With four people dead, more than 120 injured and up to 390 evacuated, Hungarian authorities are fighting to prevent further chaos following the nation's biggest-ever chemical spill. The leak, which started at an aluminum plant in Ajka, a town 100 miles (160 km) southwest of Budapest, has pumped at least 35 million cubic feet (1 million cu m) of toxic sludge from the plant's water reservoir into nearby rivers since Oct. 4. And while Hungary has faced other environmental disasters including a cyanide spill in the Tisza River in 2000 none compare to the current crisis. "No one died" in that earlier incident, says Eva Csobod, director of the Hungarian office of the Regional Environmental Centre (REC). "In this spill, we already have four people dead, and two were children. I would say this is the worst Hungary has ever had."
And it looks like it will only get worse. By Oct. 7, the tidal wave of toxic red sludge made up of arsenic, cadmium and lead was seeping into the Danube by way of the Raba River. Experts now fear Hungary's national disaster may turn into a regional one, with chemicals potentially reaching six countries. Officials in Croatia, Serbia and Romania have already started testing the Danube and have their fingers crossed that the river's volume will help dilute any toxins. But Gabor Figeczky, acting head of the World Wildlife Fund (WWF) in Hungary, isn't optimistic. "Now the spill has gotten through to the Raba River and then to the Danube, and it still has a much higher alkaline concentration than we saw before," he told Deutsche Welle. "It's much worse than we expected [on Wednesday]."
As nations bordering the Danube such as Serbia and Bulgaria brace for contamination, Hungary is still struggling to deal with the devastation of the initial spill, which flooded the villages of Devecsar, Kolontar and Somlovasarhely in northwest Hungary. Emergency-response teams, including the Hungarian armed forces, began to evacuate residents within hours of the spill and staved off the contamination of a fourth village by treating and removing the sludge. Despite that good work, authorities say up to 7,000 people in these and four other villages have been directly affected. And leaders are struggling to measure the spill's human and environmental costs. "Nothing like this has happened in Hungary before," Tamas Toldi, mayor of Devecsar, told TIME. "Right now the most important thing is to save people from the [flood]."

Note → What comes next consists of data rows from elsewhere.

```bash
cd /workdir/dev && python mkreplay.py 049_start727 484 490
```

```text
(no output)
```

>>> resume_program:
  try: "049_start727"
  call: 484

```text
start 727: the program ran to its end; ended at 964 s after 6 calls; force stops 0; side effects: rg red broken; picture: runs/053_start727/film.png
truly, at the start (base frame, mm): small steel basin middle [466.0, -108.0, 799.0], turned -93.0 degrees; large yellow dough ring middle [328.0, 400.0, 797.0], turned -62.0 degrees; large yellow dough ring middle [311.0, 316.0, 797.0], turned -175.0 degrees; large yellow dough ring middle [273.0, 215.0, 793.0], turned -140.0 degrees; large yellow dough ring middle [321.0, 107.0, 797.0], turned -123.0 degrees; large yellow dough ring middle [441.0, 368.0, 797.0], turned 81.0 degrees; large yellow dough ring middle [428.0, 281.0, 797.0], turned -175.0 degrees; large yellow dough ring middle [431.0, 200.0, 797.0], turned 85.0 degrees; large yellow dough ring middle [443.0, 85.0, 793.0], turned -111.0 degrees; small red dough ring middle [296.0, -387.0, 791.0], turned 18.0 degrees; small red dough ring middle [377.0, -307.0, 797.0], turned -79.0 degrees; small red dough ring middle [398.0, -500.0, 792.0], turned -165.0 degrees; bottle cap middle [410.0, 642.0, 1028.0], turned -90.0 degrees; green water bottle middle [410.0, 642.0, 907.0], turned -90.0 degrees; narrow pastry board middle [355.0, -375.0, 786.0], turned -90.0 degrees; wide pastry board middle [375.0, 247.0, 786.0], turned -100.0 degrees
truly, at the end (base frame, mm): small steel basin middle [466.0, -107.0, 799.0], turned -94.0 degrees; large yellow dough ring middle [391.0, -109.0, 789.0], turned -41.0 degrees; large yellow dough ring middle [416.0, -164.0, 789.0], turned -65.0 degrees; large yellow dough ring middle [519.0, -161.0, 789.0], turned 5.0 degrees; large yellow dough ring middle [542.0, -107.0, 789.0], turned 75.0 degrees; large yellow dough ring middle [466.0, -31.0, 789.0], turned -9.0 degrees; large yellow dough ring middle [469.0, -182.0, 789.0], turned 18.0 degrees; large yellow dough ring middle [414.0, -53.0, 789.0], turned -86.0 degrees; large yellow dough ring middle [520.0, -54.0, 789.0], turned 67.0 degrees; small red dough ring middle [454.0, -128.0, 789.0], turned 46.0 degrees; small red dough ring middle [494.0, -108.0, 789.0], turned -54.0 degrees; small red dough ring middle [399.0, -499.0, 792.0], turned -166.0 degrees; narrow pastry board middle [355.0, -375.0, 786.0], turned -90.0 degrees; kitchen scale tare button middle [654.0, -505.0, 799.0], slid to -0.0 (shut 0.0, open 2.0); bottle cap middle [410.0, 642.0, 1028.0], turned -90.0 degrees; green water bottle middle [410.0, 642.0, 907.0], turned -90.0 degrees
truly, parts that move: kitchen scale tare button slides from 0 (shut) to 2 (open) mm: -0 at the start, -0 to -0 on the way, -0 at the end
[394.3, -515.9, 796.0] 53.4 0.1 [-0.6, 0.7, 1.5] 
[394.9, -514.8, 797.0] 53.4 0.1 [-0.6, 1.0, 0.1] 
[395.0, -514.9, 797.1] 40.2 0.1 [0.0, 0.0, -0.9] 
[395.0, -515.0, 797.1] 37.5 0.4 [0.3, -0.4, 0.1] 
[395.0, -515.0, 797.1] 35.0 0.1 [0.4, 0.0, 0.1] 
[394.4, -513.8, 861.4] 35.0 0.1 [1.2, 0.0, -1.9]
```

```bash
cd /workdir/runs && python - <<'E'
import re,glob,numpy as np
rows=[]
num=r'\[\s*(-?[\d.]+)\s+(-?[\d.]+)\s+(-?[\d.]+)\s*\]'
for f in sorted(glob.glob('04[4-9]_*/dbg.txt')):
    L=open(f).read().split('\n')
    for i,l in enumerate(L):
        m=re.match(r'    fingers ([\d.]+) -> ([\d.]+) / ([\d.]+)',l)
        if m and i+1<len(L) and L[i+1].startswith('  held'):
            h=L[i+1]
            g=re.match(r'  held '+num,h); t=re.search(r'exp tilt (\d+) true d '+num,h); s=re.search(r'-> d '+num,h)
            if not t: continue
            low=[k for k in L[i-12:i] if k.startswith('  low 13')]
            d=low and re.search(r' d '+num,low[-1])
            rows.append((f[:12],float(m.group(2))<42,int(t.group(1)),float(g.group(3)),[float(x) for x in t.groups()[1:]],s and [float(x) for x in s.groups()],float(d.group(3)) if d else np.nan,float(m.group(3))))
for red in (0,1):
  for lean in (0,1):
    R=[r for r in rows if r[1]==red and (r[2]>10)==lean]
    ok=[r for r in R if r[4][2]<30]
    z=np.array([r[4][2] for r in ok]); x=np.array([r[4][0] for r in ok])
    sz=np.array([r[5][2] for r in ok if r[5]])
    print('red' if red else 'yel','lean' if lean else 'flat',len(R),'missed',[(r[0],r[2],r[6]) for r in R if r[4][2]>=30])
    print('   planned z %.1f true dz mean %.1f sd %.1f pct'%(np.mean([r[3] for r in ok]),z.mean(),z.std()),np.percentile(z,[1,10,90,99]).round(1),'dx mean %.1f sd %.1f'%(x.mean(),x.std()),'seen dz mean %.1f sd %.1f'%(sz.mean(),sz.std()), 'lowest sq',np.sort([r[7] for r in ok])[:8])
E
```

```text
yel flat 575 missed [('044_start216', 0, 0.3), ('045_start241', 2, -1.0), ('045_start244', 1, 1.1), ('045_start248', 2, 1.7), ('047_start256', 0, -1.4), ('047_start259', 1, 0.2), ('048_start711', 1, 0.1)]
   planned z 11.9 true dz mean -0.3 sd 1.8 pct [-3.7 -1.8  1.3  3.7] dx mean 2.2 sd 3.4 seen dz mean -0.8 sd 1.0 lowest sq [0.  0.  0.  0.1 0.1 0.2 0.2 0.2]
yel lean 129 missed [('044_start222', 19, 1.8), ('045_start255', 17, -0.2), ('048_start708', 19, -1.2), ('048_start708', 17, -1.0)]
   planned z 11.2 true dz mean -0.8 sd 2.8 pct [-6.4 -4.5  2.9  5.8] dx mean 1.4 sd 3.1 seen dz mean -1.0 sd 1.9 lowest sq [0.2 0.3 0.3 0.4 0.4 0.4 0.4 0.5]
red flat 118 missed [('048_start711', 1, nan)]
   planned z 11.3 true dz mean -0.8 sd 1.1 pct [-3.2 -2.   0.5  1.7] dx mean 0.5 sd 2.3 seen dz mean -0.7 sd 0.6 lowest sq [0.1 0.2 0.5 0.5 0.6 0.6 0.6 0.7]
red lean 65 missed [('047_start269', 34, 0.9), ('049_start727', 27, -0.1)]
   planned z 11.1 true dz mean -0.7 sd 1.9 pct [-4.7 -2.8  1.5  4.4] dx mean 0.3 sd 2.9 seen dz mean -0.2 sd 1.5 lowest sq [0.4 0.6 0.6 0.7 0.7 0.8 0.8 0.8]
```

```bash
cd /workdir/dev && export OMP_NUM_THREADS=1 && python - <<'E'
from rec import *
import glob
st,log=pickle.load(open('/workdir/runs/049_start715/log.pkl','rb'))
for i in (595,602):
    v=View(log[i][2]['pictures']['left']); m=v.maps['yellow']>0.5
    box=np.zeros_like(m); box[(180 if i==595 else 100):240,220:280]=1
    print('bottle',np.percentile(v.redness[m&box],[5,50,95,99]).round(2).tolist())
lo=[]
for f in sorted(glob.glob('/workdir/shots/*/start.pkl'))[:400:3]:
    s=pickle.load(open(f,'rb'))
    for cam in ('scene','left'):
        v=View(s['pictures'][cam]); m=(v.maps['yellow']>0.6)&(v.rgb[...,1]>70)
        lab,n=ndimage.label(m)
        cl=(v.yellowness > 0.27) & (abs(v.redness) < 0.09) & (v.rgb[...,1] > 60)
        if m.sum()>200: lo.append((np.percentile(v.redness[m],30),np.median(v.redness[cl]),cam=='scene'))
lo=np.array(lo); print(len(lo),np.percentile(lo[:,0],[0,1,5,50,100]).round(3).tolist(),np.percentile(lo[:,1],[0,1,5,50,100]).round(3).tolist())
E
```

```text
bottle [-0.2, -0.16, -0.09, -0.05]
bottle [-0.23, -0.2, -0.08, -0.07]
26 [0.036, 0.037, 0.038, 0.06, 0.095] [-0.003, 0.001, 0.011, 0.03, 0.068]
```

Toldi admitted that even those people who have been safely evacuated face an uncertain future. Authorities reported on Oct. 6 that up to 2,000 acres (800 hectares) of farmland and 8.6 acres (3.5 hectares) of populated areas have been poisoned. "The [chemical] sludge has gone into houses and has destroyed and corroded everything," he said. "It's also going into the soil, and we don't know how we'll produce healthy food in our fields."
Hungary's leaders paint the dangers of the spill in bleak terms. According to Zoltan Illes, Hungary's State Secretary for the Environment, the waste is "carcinogenic" and may pose a long-term threat. He also worries the wind and water systems will spread toxins far and wide. Gergo Simon, an official with the Air Working Group, a Hungarian environmental agency, told Hungary's MTI news service that lead particles in the waste pose a special danger to children, and other experts warn the sludge may contain radioactive particles.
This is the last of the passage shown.